QS, in gram positive bacteria is a cell density dependent process that regulates several physiological processes for instance, the biosynthesis of virulence factors and the production of biofilms [27]. The QS circuit generally includes inducers such as peptide pheromones that work as signaling molecules; a receptor protein that activates the target genes on binding; and two-component signaltransduction systems [27]. These peptide signals are called autoinducing peptides or AIPs. They are processed post-translationally and are released using ATP-binding-cassette exporters. After secretion, these peptides are either taken back by oligopeptide transport systems or sensed by two-component systems on the bacterial surface [28]. Internalized peptides have interactions with cognate regulators [28].

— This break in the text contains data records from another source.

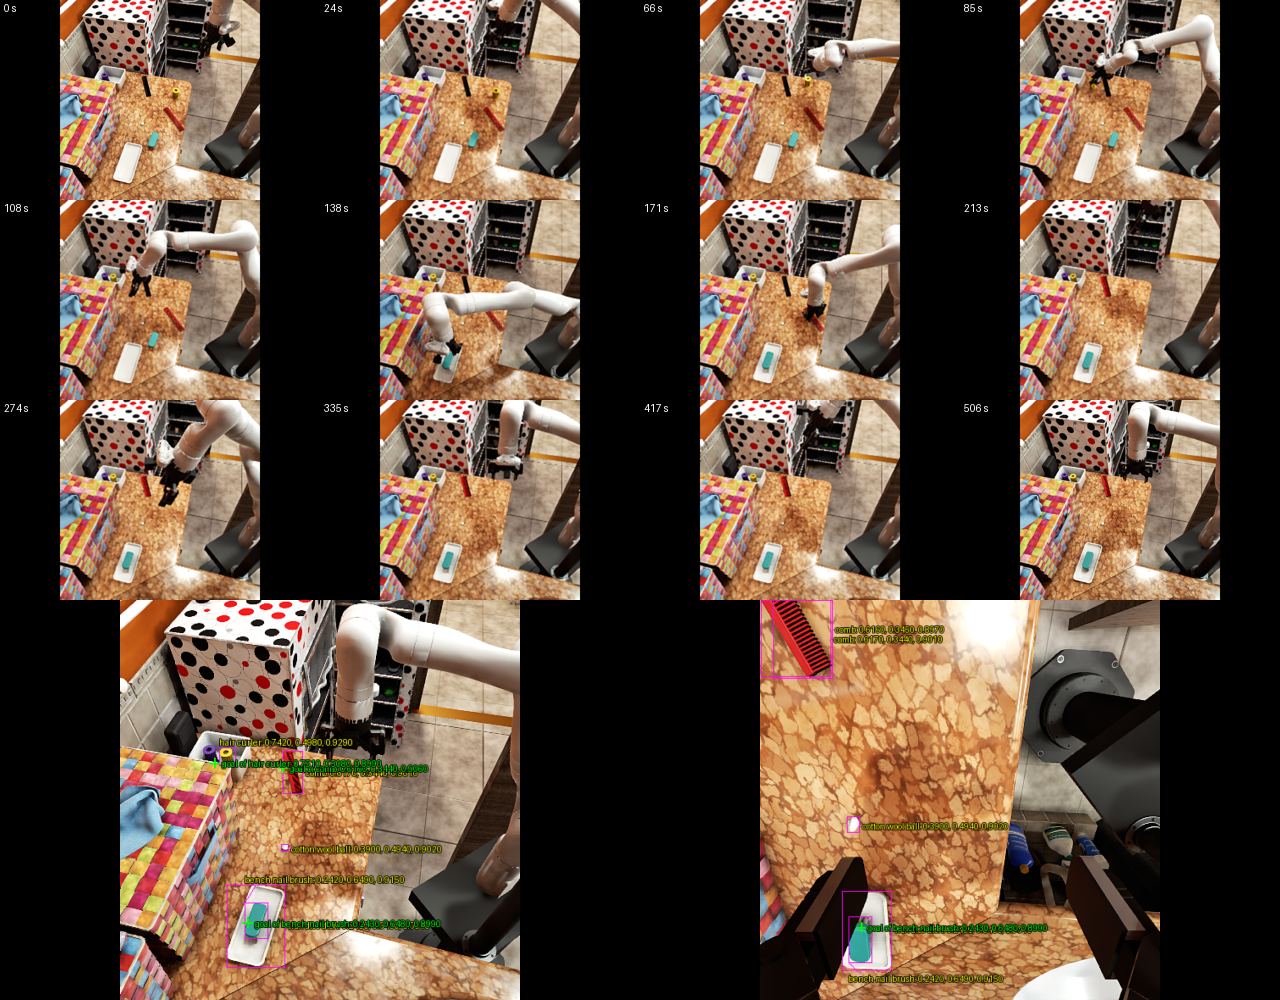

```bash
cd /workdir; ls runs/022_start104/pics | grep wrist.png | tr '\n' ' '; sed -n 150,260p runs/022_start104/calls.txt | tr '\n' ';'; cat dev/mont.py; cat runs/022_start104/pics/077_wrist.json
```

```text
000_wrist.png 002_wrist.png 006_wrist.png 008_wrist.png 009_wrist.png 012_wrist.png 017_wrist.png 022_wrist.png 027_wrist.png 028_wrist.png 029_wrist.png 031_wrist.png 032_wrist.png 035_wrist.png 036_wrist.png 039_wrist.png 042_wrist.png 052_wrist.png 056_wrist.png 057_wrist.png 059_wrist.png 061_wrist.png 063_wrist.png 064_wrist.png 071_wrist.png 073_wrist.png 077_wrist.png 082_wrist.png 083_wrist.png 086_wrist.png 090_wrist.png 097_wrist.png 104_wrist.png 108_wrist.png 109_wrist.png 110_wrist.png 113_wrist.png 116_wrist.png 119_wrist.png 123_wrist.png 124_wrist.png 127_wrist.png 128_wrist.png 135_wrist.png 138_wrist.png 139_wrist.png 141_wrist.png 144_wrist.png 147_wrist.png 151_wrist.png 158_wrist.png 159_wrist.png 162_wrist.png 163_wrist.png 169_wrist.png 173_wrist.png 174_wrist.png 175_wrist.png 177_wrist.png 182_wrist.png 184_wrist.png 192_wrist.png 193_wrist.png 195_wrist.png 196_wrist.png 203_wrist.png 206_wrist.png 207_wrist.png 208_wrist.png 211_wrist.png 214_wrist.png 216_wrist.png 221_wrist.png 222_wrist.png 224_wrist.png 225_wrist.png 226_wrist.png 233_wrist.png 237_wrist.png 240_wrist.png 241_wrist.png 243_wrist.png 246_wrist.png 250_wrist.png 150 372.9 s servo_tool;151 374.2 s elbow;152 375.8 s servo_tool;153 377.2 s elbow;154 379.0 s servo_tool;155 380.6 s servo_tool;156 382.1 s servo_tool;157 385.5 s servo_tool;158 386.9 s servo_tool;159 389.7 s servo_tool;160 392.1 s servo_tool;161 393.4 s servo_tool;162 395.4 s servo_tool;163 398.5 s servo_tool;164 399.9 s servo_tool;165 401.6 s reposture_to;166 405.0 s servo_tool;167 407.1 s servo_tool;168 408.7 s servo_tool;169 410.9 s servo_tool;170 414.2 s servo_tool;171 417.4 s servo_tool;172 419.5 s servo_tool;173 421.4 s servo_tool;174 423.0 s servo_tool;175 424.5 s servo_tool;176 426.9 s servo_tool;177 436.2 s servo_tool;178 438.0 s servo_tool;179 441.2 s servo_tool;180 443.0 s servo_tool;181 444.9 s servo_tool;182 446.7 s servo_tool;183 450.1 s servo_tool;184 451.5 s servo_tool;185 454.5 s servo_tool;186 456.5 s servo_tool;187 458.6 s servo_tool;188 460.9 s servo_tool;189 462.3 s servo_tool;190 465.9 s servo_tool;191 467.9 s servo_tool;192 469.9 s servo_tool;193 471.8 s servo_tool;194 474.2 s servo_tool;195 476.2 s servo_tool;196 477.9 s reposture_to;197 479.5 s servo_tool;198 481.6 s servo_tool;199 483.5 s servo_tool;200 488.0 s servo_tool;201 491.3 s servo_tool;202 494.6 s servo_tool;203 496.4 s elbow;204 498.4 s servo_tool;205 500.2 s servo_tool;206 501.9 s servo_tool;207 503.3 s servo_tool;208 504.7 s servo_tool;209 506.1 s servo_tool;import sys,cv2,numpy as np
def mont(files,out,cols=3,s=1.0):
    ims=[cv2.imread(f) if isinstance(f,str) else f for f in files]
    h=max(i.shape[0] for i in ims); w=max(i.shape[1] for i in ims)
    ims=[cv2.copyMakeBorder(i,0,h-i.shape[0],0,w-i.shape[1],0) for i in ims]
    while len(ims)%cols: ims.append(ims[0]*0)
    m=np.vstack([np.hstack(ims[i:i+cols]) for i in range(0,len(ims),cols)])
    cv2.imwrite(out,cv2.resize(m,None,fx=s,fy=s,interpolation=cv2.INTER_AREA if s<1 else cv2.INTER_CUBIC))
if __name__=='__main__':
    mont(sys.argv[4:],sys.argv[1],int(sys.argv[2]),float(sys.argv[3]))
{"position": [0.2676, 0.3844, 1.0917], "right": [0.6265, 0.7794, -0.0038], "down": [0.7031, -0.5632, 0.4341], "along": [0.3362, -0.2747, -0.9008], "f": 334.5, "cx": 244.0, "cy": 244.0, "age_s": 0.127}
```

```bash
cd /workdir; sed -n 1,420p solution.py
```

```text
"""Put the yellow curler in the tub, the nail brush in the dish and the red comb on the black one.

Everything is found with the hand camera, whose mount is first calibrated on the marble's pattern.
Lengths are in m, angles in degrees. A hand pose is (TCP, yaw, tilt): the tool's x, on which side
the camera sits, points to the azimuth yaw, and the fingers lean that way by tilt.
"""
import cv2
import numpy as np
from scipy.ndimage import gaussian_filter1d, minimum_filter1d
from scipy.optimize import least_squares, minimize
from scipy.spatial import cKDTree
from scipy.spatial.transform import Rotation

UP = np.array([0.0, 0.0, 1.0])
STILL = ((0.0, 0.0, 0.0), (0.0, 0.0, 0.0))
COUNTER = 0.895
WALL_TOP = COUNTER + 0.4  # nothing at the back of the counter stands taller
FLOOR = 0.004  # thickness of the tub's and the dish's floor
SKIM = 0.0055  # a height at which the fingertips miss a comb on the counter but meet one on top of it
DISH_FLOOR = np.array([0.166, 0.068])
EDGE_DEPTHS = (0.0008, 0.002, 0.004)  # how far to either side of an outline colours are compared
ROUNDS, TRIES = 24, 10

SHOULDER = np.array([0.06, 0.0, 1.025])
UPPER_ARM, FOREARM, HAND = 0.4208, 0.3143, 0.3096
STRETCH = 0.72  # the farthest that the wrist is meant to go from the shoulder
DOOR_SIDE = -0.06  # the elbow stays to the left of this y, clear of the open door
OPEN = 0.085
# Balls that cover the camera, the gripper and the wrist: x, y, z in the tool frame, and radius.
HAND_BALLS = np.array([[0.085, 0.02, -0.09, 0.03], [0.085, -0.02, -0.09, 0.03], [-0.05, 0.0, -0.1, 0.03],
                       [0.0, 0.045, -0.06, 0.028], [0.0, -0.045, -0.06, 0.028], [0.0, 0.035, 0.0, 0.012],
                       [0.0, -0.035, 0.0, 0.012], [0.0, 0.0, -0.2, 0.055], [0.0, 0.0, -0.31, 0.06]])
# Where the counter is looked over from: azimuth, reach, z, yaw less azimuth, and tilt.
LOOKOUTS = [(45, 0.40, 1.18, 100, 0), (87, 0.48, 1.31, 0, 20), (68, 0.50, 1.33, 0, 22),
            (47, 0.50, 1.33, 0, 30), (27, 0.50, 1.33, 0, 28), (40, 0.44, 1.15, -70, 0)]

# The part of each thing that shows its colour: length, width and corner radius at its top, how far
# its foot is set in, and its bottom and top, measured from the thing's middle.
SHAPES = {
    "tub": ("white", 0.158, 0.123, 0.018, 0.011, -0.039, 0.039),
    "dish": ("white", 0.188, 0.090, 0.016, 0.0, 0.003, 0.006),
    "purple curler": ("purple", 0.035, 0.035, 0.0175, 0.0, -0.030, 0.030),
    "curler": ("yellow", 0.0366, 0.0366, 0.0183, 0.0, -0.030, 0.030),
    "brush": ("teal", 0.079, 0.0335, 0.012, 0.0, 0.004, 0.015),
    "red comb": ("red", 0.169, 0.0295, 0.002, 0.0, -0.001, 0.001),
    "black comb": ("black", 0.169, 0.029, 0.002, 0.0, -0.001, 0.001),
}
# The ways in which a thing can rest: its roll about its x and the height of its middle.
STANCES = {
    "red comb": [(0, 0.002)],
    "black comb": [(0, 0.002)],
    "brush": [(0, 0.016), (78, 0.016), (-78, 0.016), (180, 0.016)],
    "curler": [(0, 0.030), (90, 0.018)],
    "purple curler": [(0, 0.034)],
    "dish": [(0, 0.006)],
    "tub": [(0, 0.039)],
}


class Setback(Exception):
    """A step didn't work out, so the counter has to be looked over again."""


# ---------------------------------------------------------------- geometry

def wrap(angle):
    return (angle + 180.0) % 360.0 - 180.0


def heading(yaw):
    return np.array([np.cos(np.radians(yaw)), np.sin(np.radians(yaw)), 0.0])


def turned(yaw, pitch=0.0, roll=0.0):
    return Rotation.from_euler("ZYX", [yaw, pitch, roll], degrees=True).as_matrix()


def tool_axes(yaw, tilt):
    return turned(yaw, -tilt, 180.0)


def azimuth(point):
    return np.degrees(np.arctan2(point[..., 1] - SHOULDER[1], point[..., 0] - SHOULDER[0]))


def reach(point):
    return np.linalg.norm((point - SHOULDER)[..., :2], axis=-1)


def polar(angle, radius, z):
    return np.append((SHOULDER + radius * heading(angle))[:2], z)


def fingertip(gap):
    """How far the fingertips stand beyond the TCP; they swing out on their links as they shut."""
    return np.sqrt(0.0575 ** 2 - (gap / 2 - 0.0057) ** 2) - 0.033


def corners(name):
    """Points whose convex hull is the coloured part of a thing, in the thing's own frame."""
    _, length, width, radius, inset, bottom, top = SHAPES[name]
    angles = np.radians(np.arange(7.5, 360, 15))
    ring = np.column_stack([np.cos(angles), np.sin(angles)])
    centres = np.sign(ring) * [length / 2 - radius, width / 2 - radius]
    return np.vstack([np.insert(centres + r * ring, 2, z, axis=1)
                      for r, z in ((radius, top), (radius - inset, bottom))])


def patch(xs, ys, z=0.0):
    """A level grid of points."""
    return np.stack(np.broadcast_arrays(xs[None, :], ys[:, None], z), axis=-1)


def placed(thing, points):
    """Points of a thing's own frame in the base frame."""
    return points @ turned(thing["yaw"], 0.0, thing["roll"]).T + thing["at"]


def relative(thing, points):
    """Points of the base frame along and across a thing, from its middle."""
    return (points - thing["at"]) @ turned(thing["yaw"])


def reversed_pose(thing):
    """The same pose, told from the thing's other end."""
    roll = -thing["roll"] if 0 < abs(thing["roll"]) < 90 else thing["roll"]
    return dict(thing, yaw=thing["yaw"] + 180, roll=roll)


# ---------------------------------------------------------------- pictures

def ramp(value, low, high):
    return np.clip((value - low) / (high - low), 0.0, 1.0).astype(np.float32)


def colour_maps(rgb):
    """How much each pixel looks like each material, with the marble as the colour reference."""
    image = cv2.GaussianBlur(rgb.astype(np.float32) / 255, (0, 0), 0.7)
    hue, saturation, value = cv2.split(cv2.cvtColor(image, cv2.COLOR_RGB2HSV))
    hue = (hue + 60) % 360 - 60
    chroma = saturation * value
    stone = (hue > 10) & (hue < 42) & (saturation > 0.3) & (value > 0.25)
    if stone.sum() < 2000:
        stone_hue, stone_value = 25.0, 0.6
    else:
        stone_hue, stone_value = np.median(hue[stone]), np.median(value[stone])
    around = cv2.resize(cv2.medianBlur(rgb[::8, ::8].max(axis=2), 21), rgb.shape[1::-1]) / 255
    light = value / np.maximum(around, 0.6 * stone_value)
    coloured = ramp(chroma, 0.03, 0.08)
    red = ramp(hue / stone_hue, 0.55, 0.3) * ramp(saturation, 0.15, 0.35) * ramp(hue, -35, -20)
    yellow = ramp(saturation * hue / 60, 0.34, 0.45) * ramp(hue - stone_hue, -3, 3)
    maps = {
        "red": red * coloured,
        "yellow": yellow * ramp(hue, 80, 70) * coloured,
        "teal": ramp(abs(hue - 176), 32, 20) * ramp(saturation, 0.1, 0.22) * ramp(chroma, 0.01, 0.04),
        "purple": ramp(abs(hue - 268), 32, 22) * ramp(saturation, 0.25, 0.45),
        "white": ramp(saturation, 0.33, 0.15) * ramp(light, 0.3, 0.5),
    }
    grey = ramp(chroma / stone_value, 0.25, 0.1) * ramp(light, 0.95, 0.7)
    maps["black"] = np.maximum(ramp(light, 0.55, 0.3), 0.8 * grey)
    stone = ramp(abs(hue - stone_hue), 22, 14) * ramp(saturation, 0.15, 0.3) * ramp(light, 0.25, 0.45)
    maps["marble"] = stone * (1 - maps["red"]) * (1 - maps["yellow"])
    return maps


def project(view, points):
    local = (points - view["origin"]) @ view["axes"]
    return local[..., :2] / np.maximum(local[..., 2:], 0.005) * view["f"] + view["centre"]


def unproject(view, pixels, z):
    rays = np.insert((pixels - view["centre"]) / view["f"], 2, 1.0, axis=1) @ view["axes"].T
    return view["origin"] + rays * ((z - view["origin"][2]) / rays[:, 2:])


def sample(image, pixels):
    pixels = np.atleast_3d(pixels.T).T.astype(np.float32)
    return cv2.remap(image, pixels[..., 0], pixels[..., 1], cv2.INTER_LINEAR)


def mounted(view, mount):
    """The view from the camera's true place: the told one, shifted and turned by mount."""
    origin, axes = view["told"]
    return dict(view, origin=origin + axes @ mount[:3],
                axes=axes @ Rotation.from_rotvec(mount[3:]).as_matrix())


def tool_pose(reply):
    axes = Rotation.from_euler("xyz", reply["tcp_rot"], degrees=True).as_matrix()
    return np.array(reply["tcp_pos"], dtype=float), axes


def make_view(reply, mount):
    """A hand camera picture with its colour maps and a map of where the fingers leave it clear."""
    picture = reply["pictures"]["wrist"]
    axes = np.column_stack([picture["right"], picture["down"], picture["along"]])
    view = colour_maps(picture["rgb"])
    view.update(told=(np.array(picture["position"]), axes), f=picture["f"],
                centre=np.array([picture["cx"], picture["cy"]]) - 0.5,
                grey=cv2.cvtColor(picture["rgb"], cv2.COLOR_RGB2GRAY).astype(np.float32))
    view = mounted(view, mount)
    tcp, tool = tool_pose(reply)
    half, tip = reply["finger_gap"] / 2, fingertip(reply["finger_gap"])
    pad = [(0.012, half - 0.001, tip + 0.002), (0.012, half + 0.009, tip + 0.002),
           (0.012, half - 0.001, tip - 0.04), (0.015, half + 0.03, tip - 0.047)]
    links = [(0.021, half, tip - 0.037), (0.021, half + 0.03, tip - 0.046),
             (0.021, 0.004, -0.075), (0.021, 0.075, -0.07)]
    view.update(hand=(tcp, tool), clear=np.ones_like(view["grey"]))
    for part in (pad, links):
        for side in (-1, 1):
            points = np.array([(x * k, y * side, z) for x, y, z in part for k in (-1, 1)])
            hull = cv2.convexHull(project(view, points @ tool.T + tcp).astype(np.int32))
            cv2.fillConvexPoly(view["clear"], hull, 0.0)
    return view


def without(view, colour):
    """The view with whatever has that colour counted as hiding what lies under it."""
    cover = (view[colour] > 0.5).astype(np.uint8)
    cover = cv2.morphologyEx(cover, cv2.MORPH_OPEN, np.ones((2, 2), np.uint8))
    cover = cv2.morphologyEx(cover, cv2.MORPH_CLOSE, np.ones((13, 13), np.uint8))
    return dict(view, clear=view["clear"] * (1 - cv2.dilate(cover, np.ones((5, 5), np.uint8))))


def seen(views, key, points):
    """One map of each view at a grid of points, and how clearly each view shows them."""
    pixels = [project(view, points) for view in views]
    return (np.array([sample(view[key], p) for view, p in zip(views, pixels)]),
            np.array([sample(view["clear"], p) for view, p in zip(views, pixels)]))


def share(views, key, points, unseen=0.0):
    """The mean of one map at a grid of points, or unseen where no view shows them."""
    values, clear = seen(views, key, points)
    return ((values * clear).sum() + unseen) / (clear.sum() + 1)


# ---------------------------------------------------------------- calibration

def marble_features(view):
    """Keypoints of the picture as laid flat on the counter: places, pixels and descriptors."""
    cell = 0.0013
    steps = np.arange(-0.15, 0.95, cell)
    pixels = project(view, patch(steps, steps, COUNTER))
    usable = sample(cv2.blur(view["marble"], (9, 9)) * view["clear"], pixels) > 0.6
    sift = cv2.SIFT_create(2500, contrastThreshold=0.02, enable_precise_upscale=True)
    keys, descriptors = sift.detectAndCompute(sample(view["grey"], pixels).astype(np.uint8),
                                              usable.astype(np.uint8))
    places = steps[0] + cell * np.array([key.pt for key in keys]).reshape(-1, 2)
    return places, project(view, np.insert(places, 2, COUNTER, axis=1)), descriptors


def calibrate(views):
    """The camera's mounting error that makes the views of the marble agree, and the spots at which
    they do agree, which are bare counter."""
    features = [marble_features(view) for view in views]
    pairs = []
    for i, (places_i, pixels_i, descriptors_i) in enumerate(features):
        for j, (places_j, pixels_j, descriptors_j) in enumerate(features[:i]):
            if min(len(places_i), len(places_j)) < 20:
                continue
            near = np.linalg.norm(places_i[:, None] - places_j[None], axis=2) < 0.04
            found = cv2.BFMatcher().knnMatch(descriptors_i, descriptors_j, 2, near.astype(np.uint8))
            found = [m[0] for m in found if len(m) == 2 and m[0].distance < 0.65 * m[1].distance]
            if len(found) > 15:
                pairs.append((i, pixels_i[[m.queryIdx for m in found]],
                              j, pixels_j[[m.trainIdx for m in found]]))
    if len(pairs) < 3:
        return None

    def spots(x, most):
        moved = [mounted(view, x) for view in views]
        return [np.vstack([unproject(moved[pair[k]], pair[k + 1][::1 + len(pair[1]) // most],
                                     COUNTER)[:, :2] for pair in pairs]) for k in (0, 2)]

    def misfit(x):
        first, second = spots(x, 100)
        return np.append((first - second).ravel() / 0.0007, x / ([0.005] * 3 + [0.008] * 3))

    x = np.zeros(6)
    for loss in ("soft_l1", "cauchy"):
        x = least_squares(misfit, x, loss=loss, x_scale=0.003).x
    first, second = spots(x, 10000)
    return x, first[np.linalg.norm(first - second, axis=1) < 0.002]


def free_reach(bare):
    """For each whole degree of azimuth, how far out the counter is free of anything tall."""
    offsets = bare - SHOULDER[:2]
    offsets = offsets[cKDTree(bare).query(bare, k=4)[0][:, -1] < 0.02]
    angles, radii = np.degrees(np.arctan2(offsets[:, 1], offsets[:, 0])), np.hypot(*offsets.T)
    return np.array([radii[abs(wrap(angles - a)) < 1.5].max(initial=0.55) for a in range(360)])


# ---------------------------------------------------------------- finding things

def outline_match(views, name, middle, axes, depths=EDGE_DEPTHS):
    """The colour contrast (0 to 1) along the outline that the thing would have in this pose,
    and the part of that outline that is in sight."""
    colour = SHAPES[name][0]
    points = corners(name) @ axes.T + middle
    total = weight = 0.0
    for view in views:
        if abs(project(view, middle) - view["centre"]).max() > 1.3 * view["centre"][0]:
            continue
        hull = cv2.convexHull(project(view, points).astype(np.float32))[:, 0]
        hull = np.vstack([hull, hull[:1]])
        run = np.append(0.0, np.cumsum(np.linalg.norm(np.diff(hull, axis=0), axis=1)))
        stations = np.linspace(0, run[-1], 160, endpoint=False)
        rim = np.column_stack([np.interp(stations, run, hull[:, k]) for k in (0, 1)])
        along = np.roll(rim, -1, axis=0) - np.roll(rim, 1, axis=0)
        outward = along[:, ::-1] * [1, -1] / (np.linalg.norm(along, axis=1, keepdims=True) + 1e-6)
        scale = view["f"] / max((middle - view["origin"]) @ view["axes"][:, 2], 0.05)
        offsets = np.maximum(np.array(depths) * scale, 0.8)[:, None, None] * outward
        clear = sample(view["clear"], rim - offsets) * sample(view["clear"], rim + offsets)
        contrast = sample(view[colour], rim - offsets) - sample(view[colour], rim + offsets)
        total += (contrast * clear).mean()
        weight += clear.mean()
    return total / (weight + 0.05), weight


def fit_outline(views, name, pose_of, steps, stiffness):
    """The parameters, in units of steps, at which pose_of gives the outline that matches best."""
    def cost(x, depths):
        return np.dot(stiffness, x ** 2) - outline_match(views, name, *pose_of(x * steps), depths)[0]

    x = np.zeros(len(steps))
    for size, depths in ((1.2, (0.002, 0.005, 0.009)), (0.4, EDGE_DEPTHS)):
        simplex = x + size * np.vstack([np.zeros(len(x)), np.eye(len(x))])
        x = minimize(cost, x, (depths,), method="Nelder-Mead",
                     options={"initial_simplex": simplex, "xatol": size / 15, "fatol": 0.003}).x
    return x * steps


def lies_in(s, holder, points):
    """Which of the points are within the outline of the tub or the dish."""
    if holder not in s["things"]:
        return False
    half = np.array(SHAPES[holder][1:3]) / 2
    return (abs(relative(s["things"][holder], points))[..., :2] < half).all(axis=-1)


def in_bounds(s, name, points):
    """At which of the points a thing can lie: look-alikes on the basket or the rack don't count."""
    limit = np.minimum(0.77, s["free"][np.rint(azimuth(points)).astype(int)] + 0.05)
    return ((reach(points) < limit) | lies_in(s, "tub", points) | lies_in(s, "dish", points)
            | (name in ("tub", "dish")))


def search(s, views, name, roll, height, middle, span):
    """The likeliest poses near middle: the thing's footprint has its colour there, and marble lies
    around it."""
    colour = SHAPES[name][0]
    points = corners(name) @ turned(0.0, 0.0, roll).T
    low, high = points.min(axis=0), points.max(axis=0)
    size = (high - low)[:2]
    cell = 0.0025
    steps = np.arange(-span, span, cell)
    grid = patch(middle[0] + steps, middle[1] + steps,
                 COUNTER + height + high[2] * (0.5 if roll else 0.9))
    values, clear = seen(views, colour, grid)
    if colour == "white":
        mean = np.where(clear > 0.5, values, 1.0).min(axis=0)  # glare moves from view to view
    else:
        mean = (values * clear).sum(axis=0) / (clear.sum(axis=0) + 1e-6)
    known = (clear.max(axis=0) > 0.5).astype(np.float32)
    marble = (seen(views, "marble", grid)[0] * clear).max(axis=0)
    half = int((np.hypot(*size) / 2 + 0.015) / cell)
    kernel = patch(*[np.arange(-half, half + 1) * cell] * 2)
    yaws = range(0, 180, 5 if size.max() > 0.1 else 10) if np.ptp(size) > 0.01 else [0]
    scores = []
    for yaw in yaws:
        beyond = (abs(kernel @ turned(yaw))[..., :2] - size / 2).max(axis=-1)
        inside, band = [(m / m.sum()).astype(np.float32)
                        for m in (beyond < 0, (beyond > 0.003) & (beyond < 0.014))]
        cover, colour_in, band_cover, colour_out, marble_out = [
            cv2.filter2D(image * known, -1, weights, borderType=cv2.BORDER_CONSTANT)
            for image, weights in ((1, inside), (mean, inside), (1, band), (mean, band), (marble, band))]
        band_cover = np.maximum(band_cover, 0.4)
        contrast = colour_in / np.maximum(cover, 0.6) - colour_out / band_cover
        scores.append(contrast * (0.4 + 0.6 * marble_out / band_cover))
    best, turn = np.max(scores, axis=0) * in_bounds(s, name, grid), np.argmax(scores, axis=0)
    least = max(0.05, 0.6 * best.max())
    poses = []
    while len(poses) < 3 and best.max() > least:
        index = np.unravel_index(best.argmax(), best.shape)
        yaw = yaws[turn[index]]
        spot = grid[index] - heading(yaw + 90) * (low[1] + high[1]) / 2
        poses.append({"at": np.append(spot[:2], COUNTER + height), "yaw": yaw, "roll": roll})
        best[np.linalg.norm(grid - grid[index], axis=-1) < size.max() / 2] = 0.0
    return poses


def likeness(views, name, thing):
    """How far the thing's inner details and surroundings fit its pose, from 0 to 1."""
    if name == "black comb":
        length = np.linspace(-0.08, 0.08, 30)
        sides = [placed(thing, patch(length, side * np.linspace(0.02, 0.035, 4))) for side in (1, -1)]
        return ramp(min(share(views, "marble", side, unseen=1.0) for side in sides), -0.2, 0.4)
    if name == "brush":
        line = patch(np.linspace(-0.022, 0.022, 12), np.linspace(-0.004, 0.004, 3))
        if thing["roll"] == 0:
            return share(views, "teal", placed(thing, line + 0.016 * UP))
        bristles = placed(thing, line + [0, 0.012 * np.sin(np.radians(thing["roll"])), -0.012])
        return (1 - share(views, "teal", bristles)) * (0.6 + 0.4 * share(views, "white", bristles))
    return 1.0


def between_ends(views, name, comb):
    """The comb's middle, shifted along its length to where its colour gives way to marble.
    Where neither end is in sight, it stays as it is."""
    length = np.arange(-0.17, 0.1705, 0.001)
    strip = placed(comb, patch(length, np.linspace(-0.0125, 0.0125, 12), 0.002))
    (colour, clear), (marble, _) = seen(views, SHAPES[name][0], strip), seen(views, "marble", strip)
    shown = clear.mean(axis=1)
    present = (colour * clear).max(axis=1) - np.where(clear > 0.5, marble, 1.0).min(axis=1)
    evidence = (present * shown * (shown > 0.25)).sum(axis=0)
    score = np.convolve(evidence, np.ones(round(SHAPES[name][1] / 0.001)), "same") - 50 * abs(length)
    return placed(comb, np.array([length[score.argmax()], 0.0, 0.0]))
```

The use of these systems relies on a peptide signal that induces celldensity dependent expression of genes [29,30]. AIPs accumulate in the extracellular space as the populations of the bacteria increase until the maximum concentration levels are achieved as shown in Figure 1 [8]. Membrane-bound histidine kinases are components of twocomponent signal-transduction systems that later sense these peptide signals [31]. Upon binding AIP, the sensor kinase phosphorylates its corresponding response regulator, activates it, and brings about alterations in gene expression [29].